You know that adage, ' you don't know what you have got until its gone'? That, in essence is what is resonating with me so much lately. I took a lot of things for granted. I did not appreciate a lot of stuff. Not to beat up on myself here, but leaving London and taking this particular journey was paradoxical for me. In a way. I'm glad that I had the chance and opportunity to travel and live somewhere different. But I wish it was for something else! I made the choice and I am happy I made that choice, because I wouldn't be writing these words today. Most importantly, I would still be in 'exist' mode, thus, no change or dare I say, I would not be facing these difficult challenges.
 
Coming back to London I feel that I have to recreate and reestablish  myself all over again. It seems like a long slog, and it has been extremely challenging and dang right difficult. When you are in the current position that I am in, and being vulnerable to boot, you look to a Higher Power; get all introspective and ultimately, look for tools which will allow you to fly and soar once again. That's what I am doing, but I've taken a few proverbial knocks and my armour has been slightly dented!

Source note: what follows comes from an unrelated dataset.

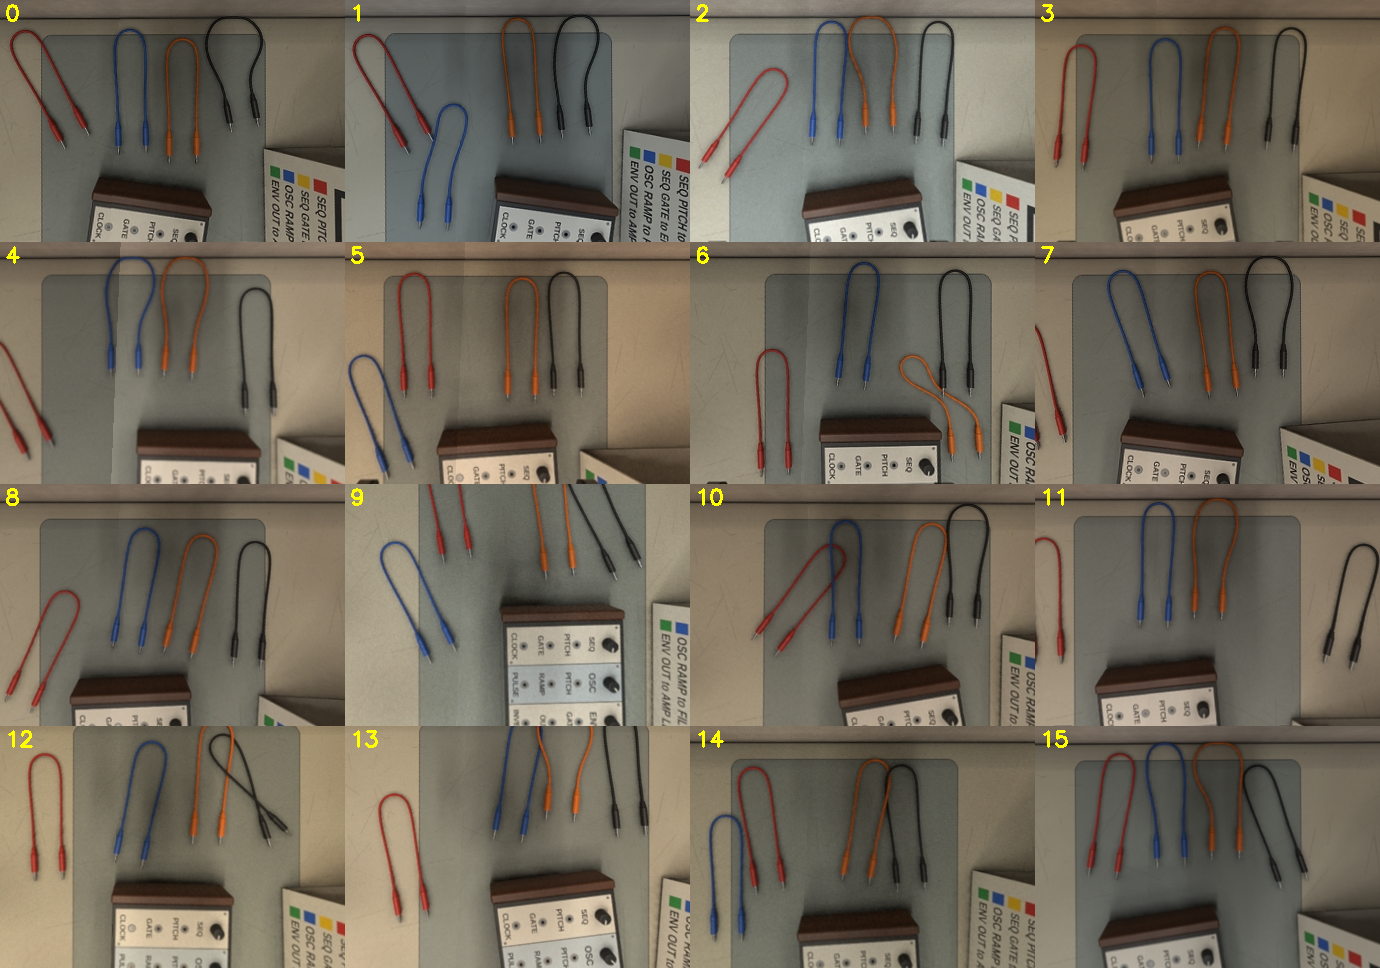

My relationship with Spirit has always been consistent, but sometimes, on occasions,  I feel that my voice is just echoing in the wilderness. I feel that I am in the desert, looking for ways for survival; some water for my off and on dry and mute voice, where my words and sometimes actions, are looked upon as a challenge from my loved ones.

Nonetheless, I am a survivor! I have always been a survivor. Reverting to 'victim mode' is not hemmed in by my particular DNA. I will always remain an eternal optimist.

So, what does one do when challenging times slaps them on the side of the head? Well, for me, its needed. Before leaving London, I couldn't 'see the forest through the trees.' I lost sight of the bigger issue and what I had to do with my life. I was just 'existing' and going through the familiar route that we, as humans have been programmed into: to be 'successful'  products of society.

Now, I am gradually seeing the wood, the wonderful forest and all of the beautiful leaves! I see the colours, the smells; my senses have been revitalised. Its funny, in times of challenges how things in your life become finer tuned and dare I say, crystal clear. Its like I was looking at my life through a misty window, and now, albeit at times, I see amazing clarity.

My journey is still challenging and sometimes I do get 'stuck'; I will still face hurdles and barriers in what I know that I have been predestined to undertake before I transition.  However, my journey, my path, though still, at times,are littered with many baggage that I have to bear, seems altogether, lighter.

In closing, my sister has a quote on her fridge, which reads: 'Challenges do not come to small people, they come to great people'. Very valid and true.

I see my current challenges as growth. Sometimes growth can be tiring and painful, but when one reaches their full potential, watch them ascend. Watch me rise.